The company highlighted a slump in Hong Kong and Macau, which dragged down sales across the Asia Pacific region overall, even though mainland China and South Korea returned to growth. Sales in Hong Kong fell again, by more than 20%, while Japan remained strong. Burberry stressed all its Hong Kong stores remained profitable.
Sales at stores open a year or more fell 0.4% in the 15 weeks to 9 January, better than a predicted fall of 0.7%. The supermarket said the Christmas campaign had been helped by the success of the Mog the cat advertising campaign. Chief executive Mike Coupe said the company’s performance in the third quarter of its financial year meant it now expected sales at established stores to be better in the second half of the year than in the first half.

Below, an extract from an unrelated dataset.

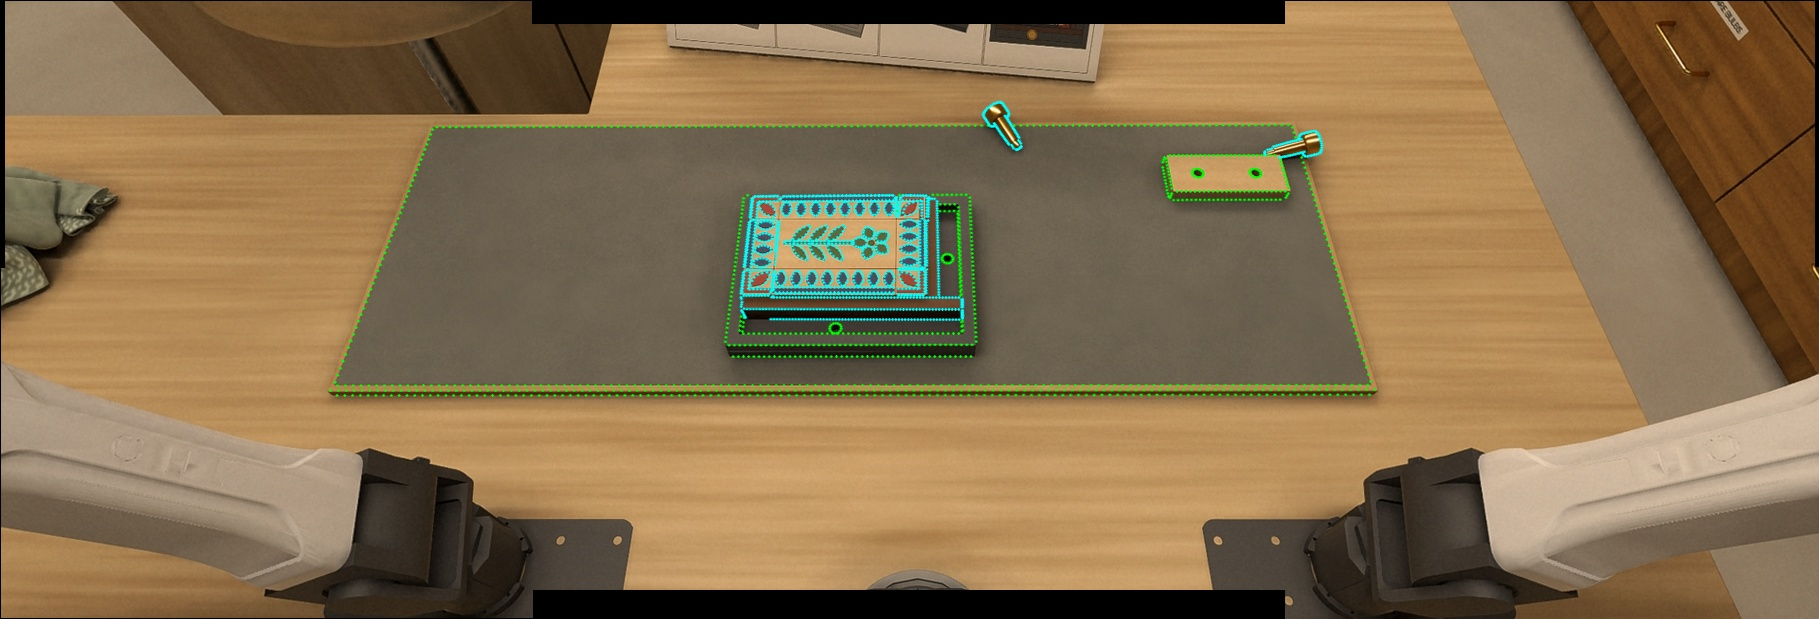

The fashon chain experienced a disappointing Christmas as warm, wet weather across Europe hit sales growth. Analysts said sales at the cut-price chain’s established stores were flat in the 16 weeks to 2 January compared with the same period a year before. Analysts had expected growth of 2%.
Primark’s difficulties reflected problems for many clothing retailers ahead of Christmas, as shoppers left knitwear, coats and winter boots on the shelves during the warmest December on record.
JD Sports like-for-like sales across the UK and Europe rose 10.6% over Christmas, prompting a hefty profit upgrade, with analysts raising their target price on the stock with shares rising more than 4%.
The retailer is now confident of beating market expectations for annual profit before tax and one-off items of £136m by up to 10%.
JD has recorded strong demand for trainers made by Nike and other leading brands and women’s sportswear for some time, which pushed first-half profits up 80% to a record £46.6m.
Fortnum & Mason
The venerable grocer has emerged as a Christmas winner after its famous hampers, sold via a revamped website, proved popular around the world.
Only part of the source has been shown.